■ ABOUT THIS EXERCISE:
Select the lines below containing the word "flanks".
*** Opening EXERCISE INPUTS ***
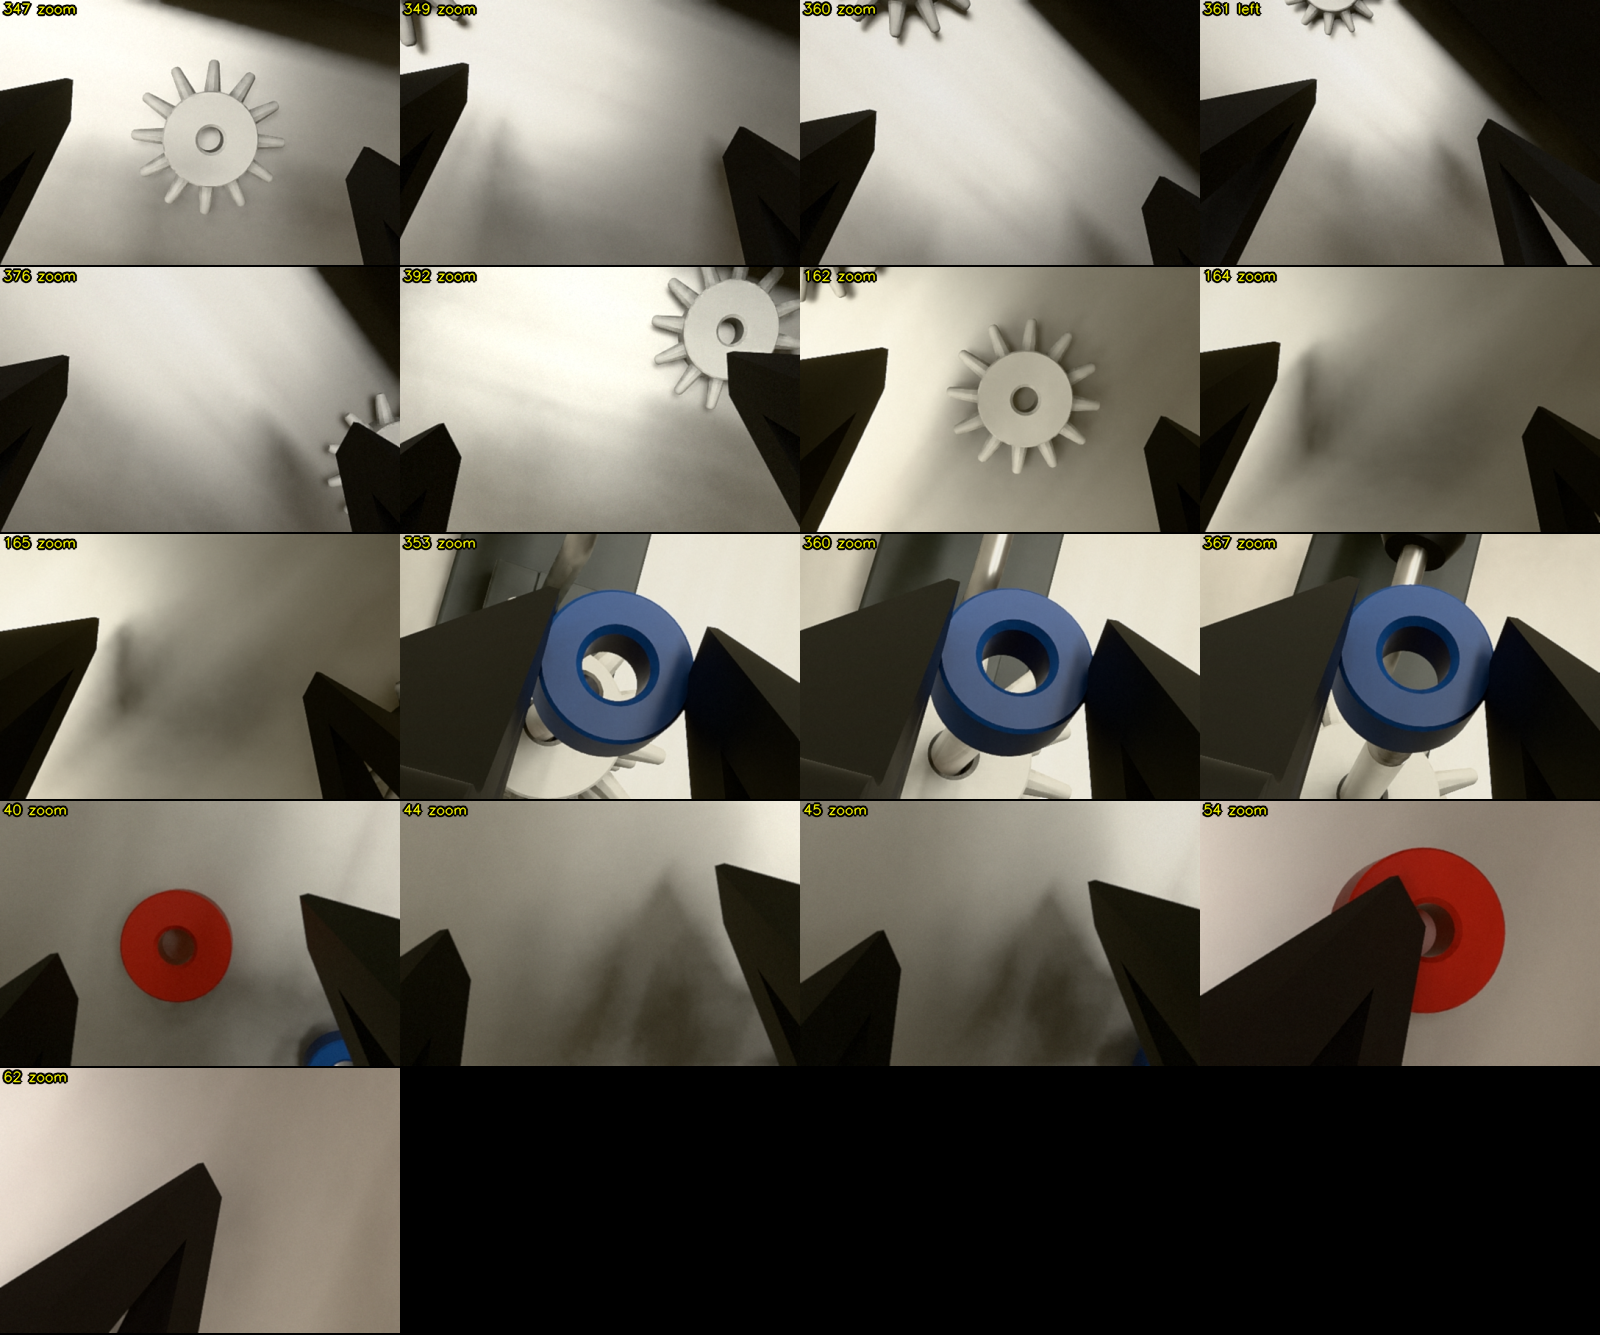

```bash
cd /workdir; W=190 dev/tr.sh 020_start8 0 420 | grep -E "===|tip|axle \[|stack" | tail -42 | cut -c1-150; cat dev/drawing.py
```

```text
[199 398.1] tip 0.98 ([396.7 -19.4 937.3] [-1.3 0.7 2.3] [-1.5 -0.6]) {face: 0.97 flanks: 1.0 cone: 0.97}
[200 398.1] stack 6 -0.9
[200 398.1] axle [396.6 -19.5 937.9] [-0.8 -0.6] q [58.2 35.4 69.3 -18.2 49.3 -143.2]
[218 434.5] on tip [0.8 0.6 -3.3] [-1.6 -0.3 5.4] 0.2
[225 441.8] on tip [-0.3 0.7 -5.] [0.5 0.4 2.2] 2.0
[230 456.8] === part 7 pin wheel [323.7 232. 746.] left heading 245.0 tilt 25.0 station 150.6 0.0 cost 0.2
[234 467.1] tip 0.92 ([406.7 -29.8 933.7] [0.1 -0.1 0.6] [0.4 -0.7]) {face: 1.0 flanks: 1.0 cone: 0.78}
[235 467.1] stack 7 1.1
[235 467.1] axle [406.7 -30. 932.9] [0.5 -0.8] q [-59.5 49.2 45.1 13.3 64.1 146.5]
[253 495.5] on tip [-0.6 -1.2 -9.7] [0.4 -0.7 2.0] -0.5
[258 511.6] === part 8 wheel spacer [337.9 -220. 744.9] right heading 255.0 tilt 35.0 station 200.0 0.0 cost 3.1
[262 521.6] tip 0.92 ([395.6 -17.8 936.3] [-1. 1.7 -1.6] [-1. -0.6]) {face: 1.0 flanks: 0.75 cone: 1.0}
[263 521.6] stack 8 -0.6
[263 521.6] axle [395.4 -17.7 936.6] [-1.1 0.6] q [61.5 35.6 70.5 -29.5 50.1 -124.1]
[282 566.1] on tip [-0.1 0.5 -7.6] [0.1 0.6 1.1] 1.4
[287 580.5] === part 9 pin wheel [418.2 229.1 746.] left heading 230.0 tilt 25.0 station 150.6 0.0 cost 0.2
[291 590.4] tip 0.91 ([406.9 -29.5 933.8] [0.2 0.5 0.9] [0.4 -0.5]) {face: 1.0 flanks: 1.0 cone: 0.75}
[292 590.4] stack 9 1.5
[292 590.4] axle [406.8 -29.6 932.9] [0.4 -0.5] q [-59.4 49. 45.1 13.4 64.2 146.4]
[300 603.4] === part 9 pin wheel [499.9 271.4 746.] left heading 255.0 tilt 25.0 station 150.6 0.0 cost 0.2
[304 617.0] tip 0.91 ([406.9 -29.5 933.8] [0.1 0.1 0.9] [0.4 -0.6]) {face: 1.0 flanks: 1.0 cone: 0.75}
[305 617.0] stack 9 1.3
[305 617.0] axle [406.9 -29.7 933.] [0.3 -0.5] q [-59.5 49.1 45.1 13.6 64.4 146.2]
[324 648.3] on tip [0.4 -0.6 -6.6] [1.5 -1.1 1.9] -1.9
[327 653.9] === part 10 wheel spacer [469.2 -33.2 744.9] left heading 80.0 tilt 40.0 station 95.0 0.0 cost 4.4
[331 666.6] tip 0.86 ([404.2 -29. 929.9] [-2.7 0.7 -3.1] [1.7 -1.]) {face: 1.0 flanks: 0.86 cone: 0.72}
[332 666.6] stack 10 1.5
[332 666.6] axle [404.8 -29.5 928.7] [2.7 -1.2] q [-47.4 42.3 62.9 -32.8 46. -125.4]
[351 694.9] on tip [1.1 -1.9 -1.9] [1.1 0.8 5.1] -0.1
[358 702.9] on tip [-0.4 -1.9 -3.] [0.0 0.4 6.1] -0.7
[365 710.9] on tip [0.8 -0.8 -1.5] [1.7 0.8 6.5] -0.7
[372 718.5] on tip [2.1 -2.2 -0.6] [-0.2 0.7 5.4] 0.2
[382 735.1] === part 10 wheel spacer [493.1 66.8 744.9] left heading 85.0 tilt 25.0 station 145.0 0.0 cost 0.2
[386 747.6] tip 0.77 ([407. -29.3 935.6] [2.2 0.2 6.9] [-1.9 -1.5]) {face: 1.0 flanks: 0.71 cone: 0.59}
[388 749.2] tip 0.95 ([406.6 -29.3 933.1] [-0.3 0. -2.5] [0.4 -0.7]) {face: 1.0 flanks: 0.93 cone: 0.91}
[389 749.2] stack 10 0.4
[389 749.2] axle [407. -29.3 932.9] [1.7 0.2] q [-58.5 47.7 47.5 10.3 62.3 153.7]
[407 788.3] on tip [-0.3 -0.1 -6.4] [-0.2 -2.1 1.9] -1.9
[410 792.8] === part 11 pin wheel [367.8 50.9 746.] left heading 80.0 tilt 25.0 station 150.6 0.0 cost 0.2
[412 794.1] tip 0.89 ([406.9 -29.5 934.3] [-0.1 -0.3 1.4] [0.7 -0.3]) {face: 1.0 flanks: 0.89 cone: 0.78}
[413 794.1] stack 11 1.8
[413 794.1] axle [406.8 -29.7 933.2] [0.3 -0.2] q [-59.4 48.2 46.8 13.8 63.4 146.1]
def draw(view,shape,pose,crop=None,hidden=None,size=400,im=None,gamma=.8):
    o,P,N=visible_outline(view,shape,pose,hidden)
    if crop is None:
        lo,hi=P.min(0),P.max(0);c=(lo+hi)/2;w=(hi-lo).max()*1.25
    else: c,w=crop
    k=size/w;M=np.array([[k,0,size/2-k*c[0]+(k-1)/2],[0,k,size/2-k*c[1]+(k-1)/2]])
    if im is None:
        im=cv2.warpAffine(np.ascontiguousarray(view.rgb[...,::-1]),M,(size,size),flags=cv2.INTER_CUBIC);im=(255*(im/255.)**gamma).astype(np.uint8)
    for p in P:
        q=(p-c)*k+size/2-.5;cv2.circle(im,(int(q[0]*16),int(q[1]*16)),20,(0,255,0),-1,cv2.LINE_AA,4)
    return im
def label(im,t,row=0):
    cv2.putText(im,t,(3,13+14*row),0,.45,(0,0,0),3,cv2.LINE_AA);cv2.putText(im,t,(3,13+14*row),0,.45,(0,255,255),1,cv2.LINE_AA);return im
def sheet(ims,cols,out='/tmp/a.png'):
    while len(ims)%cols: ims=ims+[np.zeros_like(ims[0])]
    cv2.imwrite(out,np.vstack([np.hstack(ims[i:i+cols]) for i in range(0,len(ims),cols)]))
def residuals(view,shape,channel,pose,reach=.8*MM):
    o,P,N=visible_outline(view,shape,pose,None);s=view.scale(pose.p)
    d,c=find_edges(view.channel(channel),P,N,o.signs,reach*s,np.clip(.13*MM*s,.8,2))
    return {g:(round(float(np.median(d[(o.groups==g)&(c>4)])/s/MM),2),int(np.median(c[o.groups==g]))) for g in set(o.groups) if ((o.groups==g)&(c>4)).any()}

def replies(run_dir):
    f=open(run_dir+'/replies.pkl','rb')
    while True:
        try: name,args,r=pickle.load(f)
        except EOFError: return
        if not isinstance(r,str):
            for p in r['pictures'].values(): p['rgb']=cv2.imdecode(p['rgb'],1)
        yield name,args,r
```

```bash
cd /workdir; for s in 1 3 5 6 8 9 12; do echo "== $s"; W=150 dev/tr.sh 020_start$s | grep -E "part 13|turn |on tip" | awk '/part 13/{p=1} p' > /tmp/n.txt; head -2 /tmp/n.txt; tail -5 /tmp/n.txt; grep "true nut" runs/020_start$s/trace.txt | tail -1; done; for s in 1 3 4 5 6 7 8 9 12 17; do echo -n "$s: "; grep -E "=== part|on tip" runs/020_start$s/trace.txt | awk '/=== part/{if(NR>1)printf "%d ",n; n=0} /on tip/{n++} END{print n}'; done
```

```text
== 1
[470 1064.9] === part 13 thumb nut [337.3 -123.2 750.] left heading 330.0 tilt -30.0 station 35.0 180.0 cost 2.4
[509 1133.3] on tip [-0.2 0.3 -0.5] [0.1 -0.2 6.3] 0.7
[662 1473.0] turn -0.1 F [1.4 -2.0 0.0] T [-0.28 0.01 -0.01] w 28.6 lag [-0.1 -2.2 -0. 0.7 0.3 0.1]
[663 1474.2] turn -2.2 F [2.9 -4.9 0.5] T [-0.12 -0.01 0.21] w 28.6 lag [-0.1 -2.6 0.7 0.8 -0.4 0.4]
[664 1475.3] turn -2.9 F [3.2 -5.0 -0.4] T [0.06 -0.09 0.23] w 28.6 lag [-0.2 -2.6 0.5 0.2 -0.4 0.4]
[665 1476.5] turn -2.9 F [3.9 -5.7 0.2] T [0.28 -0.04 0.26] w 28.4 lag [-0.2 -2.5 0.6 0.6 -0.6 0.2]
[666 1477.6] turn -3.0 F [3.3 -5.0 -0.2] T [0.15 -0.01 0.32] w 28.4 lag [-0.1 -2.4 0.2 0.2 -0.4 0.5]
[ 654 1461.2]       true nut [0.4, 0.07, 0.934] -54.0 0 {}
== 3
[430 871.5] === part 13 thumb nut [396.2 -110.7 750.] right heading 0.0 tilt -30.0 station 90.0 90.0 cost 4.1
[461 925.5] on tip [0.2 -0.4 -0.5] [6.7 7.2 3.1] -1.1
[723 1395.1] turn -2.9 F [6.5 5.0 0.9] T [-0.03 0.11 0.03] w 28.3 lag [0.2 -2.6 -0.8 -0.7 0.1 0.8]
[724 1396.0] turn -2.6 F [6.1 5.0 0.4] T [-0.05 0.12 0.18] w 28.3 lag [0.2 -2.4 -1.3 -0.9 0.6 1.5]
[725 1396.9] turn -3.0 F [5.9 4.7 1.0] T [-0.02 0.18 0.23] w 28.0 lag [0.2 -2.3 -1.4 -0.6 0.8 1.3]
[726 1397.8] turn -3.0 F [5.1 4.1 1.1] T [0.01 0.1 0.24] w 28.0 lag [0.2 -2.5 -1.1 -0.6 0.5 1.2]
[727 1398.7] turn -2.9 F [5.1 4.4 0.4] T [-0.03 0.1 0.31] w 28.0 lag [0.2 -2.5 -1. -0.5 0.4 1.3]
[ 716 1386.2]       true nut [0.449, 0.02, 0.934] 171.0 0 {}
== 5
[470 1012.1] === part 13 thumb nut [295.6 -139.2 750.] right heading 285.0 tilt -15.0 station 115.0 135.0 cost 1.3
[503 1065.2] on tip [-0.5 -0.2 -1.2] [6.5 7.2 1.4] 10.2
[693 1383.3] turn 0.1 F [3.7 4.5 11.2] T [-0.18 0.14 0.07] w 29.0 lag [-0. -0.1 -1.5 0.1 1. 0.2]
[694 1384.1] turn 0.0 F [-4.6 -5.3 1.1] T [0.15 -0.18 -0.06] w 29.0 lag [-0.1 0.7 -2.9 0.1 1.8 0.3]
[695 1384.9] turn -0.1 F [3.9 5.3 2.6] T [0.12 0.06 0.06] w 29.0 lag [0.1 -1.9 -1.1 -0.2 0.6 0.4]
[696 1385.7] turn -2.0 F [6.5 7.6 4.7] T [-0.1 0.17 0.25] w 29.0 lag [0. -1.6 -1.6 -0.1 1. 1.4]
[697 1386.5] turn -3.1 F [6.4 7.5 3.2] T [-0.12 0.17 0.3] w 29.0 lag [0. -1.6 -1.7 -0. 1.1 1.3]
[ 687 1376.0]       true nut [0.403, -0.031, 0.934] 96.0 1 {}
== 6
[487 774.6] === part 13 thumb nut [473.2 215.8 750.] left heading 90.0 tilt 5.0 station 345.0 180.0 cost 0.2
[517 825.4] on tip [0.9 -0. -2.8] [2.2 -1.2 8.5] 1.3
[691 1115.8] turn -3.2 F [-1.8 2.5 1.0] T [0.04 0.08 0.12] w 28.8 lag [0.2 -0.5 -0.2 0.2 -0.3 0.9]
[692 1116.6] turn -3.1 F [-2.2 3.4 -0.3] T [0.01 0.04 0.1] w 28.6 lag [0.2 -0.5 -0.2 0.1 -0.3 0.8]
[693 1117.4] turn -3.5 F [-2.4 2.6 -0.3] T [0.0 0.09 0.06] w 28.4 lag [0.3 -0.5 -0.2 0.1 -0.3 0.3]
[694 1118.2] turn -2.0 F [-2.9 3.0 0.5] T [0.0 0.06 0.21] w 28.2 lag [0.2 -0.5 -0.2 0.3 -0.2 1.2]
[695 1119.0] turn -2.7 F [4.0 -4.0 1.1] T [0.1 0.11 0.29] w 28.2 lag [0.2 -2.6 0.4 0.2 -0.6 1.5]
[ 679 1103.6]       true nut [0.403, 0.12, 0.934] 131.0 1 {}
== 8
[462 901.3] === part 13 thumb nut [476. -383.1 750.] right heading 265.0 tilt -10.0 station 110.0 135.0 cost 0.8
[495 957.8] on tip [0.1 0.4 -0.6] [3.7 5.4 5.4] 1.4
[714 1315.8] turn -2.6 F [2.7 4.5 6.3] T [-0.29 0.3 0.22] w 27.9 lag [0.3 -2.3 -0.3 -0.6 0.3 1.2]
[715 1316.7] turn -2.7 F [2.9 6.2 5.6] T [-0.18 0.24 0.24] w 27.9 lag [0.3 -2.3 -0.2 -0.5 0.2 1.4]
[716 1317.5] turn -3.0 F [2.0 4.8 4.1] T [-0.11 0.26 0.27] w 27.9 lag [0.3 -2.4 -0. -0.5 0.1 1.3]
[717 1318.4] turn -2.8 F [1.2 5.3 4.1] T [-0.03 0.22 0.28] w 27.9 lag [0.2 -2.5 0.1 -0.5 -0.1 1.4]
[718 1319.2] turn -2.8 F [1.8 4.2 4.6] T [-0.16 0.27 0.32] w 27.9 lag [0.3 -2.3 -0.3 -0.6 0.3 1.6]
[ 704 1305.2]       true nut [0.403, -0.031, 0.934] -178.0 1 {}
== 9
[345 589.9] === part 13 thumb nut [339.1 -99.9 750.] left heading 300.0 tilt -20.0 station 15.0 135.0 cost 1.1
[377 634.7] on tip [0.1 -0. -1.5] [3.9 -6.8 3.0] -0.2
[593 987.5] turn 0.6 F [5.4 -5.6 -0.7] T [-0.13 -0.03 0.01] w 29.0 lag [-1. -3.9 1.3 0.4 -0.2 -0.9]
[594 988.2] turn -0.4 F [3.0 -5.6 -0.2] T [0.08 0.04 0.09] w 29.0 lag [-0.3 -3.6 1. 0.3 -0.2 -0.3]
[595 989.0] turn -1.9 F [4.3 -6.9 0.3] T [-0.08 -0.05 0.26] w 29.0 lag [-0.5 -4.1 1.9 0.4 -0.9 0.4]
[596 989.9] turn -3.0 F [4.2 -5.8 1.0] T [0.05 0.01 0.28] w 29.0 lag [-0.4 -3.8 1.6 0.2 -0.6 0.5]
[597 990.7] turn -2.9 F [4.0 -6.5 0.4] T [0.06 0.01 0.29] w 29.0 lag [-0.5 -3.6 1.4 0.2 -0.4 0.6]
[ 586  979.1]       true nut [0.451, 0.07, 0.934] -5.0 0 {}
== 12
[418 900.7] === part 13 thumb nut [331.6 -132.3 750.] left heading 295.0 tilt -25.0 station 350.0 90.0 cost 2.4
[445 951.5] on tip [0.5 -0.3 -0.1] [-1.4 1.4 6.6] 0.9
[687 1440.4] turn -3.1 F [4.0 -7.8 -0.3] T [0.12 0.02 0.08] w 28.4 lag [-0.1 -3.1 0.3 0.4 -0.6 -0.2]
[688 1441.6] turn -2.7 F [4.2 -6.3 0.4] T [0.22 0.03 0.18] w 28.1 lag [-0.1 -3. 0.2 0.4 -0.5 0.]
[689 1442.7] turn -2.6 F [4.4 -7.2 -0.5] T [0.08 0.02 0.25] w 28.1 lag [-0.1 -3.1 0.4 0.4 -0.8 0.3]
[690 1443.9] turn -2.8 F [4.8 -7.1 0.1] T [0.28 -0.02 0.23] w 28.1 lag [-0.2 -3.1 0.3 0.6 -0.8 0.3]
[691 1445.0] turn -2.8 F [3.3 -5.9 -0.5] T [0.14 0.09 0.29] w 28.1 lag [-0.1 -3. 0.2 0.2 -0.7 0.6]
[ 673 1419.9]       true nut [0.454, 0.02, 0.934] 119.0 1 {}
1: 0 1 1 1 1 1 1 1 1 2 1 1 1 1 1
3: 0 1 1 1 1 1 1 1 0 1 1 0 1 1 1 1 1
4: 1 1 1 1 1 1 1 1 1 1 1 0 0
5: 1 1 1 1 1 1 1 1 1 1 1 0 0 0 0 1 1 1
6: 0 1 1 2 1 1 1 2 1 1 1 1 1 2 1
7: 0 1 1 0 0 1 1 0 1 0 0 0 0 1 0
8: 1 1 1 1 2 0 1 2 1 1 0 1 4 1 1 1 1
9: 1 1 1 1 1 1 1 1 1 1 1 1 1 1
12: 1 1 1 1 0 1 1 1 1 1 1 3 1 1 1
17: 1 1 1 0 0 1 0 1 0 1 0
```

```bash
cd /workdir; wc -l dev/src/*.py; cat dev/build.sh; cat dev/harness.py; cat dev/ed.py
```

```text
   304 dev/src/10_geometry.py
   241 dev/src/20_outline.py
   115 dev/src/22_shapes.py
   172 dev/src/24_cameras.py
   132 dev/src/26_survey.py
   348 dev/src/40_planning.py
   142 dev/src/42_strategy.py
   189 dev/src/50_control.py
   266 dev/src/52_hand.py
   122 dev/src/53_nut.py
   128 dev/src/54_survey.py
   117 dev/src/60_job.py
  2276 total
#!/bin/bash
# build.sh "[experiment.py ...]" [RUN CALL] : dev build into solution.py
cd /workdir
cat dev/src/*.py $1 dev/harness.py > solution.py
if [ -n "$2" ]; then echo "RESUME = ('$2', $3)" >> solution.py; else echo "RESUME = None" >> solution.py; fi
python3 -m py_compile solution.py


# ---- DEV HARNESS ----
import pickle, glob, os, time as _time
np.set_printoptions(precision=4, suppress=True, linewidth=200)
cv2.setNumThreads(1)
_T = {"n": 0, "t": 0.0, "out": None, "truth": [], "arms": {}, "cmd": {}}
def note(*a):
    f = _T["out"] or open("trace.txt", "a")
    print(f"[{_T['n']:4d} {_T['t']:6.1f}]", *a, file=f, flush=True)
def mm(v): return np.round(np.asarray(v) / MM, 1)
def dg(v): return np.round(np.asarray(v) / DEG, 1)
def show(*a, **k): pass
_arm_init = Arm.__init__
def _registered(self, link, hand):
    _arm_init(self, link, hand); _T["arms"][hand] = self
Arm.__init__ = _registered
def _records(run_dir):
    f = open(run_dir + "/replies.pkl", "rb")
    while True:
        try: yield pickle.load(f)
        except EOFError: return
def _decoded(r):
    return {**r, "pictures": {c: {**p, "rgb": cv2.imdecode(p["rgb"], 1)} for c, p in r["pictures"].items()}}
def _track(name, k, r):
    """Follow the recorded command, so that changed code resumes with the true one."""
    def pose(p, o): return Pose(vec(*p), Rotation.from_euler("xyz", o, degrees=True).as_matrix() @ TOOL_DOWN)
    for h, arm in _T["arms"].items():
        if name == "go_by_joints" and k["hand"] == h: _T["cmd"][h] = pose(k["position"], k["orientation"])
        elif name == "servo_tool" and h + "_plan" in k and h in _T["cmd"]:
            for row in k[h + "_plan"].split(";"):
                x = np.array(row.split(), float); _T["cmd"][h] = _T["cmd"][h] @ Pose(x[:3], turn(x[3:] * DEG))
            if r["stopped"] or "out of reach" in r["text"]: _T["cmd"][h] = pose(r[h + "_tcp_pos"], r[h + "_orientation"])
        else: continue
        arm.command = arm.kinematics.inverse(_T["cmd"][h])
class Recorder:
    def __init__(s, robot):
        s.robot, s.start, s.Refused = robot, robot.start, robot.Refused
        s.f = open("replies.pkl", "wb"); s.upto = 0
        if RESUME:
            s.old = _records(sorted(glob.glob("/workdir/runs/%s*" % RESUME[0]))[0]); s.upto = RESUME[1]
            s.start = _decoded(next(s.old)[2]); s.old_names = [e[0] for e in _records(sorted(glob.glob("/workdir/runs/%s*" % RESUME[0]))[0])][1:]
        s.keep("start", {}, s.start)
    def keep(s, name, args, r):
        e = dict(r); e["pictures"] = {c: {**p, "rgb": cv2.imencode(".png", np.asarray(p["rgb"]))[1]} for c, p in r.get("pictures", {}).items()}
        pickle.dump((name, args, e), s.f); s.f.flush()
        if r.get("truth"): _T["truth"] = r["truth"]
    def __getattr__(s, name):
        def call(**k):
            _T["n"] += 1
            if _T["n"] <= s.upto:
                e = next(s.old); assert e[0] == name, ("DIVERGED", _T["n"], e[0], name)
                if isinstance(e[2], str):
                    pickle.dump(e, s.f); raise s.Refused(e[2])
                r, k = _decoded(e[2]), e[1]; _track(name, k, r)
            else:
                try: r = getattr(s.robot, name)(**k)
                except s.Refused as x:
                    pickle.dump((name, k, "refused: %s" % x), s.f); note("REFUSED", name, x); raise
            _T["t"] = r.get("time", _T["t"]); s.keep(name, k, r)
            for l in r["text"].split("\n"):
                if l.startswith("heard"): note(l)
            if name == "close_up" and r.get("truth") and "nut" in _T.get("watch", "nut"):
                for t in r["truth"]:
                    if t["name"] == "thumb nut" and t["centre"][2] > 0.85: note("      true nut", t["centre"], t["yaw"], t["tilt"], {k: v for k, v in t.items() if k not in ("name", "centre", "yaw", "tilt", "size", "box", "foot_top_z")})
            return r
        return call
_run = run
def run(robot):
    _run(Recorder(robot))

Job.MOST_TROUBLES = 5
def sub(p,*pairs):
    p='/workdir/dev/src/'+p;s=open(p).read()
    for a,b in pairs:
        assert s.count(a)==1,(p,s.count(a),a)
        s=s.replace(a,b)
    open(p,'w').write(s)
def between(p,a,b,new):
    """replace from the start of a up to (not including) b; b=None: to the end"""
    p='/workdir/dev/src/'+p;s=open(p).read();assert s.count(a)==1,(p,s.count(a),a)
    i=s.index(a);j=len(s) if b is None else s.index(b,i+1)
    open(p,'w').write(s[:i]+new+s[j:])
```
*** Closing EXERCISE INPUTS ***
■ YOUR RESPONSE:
[199 398.1] tip 0.98 ([396.7 -19.4 937.3] [-1.3 0.7 2.3] [-1.5 -0.6]) {face: 0.97 flanks: 1.0 cone: 0.97}
[234 467.1] tip 0.92 ([406.7 -29.8 933.7] [0.1 -0.1 0.6] [0.4 -0.7]) {face: 1.0 flanks: 1.0 cone: 0.78}
[262 521.6] tip 0.92 ([395.6 -17.8 936.3] [-1. 1.7 -1.6] [-1. -0.6]) {face: 1.0 flanks: 0.75 cone: 1.0}
[291 590.4] tip 0.91 ([406.9 -29.5 933.8] [0.2 0.5 0.9] [0.4 -0.5]) {face: 1.0 flanks: 1.0 cone: 0.75}
[304 617.0] tip 0.91 ([406.9 -29.5 933.8] [0.1 0.1 0.9] [0.4 -0.6]) {face: 1.0 flanks: 1.0 cone: 0.75}
[331 666.6] tip 0.86 ([404.2 -29. 929.9] [-2.7 0.7 -3.1] [1.7 -1.]) {face: 1.0 flanks: 0.86 cone: 0.72}
[386 747.6] tip 0.77 ([407. -29.3 935.6] [2.2 0.2 6.9] [-1.9 -1.5]) {face: 1.0 flanks: 0.71 cone: 0.59}
[388 749.2] tip 0.95 ([406.6 -29.3 933.1] [-0.3 0. -2.5] [0.4 -0.7]) {face: 1.0 flanks: 0.93 cone: 0.91}
[412 794.1] tip 0.89 ([406.9 -29.5 934.3] [-0.1 -0.3 1.4] [0.7 -0.3]) {face: 1.0 flanks: 0.89 cone: 0.78}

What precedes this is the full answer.